Here’s everything that came off:

  • For the forum views I removed the thread and post columns, which served no real purpose except to show how popular our forums are (or aren’t). There was also a column which showed the last post for each forum, containing a thread title, a date, and an author. Though this was all useful, I wanted to cut the three lines these represented for each forum to two. I ended up removing the author line because I felt like it was the one least likely to encourage a reader to click through.
  • For the thread views I removed the views column, which again I felt was something that only highlighted the popularity of the site (or thread) without giving the viewer real information. I left the replies column, which I felt was meaningful at this per-thread level, though I changed the title of the column from “Replies” to “Rep.” just to save some space. I also again mucked with the “Last Post” column. Here I had three entries: date, time, and last author. I really wanted to cut something to squeeze down this column size, and I ultimately decided on “time”. The forum software already shows whether a viewer has read something or not, so I figured that along with the date would give them enough of a guidepost to where they were. If I’d wanted to be more sophisticated I would have changed my listing to show the date for the last 24 hours, else the time, but that would have required digging even further into vBulletin.
  • I opted not to change the messages view pages as all. Some of the text is a bit small in the message headers, but I decided to generally leave it. If I later modify anything, it’ll be to go back and make the author names larger.
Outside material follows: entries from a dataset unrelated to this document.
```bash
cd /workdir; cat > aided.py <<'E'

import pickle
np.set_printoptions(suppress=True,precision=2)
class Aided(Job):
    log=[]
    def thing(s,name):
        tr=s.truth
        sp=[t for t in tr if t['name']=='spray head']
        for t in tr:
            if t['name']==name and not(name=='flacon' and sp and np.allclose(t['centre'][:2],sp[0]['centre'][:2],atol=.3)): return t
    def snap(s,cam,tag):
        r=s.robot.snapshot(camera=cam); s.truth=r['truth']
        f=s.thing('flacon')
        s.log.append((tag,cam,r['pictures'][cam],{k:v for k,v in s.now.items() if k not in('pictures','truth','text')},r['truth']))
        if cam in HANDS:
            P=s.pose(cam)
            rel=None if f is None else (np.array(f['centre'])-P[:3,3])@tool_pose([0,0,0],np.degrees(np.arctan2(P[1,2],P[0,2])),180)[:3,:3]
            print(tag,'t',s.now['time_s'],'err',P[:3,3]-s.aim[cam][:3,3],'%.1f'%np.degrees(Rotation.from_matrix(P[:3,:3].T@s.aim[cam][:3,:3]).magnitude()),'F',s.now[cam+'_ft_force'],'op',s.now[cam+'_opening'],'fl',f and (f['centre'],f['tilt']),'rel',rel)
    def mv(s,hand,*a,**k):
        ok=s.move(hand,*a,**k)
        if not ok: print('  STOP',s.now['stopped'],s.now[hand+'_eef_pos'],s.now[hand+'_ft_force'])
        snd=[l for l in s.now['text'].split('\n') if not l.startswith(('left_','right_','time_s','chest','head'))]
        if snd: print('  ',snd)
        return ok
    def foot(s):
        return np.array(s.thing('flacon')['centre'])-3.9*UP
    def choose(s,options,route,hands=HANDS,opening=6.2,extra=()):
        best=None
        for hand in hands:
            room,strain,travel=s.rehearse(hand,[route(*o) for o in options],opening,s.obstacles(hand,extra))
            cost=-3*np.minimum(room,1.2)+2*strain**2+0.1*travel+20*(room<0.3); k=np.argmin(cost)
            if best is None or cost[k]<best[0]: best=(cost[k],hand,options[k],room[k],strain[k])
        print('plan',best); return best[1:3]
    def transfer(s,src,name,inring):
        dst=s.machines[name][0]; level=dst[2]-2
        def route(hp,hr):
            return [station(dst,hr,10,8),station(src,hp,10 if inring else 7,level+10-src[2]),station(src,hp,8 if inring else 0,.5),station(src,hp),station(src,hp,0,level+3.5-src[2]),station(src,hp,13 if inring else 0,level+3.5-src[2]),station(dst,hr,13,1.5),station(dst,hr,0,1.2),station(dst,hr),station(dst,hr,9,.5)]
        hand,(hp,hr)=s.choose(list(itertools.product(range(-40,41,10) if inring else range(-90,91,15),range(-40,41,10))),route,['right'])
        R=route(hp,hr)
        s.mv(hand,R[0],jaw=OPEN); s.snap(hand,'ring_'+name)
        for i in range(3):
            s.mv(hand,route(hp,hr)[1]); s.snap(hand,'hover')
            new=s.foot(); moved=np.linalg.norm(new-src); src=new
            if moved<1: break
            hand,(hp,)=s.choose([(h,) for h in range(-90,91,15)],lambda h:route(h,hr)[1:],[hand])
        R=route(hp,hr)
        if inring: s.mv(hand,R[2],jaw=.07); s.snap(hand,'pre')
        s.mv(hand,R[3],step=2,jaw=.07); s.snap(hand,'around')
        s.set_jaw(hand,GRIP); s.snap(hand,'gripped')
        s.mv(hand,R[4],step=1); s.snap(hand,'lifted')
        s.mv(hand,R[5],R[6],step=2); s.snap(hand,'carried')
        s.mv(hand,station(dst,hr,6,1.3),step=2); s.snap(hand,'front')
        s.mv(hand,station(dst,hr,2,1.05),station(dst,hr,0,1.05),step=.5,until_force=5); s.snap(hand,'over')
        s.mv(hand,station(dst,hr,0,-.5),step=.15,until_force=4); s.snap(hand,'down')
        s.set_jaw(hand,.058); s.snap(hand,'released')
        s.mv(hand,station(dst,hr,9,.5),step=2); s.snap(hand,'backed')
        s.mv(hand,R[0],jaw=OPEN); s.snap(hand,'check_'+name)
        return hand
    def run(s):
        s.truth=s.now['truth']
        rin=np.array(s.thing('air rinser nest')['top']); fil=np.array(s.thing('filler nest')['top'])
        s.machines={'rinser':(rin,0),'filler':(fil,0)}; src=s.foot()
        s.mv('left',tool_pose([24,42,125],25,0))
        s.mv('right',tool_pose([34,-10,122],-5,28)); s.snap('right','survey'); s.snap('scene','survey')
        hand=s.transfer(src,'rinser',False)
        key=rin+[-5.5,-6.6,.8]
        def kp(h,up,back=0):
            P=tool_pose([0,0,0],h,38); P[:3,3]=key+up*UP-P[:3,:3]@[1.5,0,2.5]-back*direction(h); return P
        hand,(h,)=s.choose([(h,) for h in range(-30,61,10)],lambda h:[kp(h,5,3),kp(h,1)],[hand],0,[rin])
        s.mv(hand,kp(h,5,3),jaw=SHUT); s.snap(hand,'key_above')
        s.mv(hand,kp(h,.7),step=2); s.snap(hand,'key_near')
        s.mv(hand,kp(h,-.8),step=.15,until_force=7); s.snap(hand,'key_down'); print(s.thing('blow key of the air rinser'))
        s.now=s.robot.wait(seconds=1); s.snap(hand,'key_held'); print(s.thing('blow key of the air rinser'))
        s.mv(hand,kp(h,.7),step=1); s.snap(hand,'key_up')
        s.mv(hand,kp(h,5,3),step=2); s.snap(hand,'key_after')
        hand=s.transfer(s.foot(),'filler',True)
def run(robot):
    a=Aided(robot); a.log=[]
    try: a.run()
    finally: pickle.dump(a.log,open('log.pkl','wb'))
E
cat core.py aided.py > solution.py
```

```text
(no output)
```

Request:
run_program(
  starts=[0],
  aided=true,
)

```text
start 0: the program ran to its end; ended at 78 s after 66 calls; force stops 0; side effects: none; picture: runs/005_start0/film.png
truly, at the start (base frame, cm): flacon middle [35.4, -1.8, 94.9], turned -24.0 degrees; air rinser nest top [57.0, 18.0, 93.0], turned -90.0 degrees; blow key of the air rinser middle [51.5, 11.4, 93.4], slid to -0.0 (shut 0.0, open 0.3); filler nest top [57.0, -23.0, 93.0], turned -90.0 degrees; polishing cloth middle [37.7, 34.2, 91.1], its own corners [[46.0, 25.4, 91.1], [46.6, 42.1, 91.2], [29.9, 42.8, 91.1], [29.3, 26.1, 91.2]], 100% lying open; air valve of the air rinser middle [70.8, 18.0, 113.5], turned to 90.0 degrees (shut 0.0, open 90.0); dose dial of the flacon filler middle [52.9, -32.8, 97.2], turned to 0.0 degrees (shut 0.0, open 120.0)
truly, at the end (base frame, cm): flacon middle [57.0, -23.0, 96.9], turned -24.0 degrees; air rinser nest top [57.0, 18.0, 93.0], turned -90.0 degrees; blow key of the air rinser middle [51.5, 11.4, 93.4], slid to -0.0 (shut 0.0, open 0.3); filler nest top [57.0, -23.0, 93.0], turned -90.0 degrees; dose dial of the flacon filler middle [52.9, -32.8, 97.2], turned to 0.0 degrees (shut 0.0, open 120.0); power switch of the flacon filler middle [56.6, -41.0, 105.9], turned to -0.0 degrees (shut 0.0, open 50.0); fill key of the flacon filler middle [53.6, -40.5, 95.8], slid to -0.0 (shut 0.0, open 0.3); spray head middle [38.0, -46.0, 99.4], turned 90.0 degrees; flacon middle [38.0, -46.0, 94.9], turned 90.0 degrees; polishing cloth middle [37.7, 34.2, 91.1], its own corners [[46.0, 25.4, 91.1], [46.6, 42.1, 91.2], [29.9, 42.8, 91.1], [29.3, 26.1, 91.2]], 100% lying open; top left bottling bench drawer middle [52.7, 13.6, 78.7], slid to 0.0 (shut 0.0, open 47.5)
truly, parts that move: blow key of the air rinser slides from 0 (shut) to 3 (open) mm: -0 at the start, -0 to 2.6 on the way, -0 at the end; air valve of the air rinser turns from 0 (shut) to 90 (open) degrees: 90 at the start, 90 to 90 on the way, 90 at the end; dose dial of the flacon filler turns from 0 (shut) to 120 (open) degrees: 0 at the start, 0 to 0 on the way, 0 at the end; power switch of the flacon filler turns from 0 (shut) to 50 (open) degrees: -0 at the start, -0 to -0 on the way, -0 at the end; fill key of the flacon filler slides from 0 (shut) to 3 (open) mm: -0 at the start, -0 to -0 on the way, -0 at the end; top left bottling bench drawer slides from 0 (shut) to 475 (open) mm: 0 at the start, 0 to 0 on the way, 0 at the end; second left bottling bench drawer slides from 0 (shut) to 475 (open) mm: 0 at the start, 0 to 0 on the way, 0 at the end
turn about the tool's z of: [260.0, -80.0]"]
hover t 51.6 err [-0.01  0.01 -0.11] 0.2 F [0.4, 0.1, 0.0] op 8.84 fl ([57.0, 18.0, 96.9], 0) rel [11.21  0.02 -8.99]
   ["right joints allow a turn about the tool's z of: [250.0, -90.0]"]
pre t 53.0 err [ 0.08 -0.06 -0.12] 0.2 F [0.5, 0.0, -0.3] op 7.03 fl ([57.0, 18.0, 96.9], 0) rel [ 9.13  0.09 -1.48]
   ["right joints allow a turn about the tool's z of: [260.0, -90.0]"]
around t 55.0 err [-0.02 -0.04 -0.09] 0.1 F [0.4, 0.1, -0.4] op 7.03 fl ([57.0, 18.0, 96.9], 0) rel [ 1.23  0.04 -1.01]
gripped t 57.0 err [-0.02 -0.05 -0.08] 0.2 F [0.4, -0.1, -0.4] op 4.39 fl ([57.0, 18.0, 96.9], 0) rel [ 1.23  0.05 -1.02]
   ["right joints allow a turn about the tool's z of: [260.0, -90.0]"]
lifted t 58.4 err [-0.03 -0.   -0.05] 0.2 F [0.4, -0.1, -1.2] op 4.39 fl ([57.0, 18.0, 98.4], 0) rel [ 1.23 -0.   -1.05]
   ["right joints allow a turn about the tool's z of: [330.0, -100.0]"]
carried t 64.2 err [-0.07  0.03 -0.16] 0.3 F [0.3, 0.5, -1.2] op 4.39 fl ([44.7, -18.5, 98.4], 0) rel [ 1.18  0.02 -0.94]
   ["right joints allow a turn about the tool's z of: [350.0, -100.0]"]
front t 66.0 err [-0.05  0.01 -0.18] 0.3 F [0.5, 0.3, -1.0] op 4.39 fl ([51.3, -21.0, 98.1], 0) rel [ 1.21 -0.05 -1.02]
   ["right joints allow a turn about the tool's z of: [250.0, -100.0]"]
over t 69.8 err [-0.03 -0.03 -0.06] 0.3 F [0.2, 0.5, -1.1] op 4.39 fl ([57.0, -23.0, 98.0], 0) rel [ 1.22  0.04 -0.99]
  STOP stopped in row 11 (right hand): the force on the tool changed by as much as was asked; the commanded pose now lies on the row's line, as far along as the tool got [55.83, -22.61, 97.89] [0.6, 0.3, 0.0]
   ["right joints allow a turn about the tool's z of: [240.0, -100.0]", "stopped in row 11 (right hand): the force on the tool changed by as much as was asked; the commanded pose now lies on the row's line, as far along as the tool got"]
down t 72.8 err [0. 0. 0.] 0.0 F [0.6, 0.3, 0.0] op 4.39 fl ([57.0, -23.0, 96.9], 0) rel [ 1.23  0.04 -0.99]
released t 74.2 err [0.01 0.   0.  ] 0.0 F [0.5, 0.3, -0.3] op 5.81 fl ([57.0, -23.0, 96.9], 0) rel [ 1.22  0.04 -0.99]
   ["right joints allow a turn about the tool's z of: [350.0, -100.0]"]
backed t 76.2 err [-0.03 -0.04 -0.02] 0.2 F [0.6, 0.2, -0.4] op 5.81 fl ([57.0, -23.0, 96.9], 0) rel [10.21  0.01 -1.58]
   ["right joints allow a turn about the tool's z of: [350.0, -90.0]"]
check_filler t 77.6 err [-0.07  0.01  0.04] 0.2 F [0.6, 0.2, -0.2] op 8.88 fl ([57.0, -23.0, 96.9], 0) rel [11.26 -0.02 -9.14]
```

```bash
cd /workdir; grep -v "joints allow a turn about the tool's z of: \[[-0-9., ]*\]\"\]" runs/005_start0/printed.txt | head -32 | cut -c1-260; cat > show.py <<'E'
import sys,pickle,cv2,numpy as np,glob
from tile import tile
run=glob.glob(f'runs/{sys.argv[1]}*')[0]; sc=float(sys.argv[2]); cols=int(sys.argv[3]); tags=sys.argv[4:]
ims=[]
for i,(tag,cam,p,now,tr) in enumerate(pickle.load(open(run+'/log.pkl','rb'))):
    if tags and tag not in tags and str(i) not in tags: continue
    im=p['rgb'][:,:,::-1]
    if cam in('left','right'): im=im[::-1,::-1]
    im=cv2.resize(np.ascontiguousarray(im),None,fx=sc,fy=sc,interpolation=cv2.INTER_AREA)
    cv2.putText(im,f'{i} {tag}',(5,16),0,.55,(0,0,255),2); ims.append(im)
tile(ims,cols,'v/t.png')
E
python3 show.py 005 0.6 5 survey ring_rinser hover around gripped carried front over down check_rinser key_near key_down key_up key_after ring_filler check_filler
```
This was all done via the aforementioned vBulletin templates. These are essentially chunks of HTML code interspaced with variables and links to other templates that are put together to create vBulletin pages. A listing of them can find in the Style Manager under “Edit Templates” for your new style.

forumhome_forumbit_level1_post, forumhome_forumbit_level1_nopost, forumhome_forumbit_level2_post, and forumhome_forumbit_level2_nopost were the four templates I edited to remove the forum descriptions.

The FORUM_DISPLAY and FORUM_HOME templates held the key to removing the thread and reply columns on the forum display pages (showing how obnoxiously things are divided up) as well as changing the word “Replies” to “Rep.” on and removing the “Views” column on the thread display pages.

A special template called forumhome_lastpostby is where I modified the “last post” element on the forum display, while threadbit is where I modified the “last post” element on the thread display.

Whew.

Conclusion

So that’s what was required to make the Xenagia vBulletin more iPhone friendly. The CSS is easy, but the template work is a pain–to the point where I’m not looking forward to digging through all those templates again to set RPGnet up similarly.

But if you want to do it youself, now you’ve got a thumbnail guide.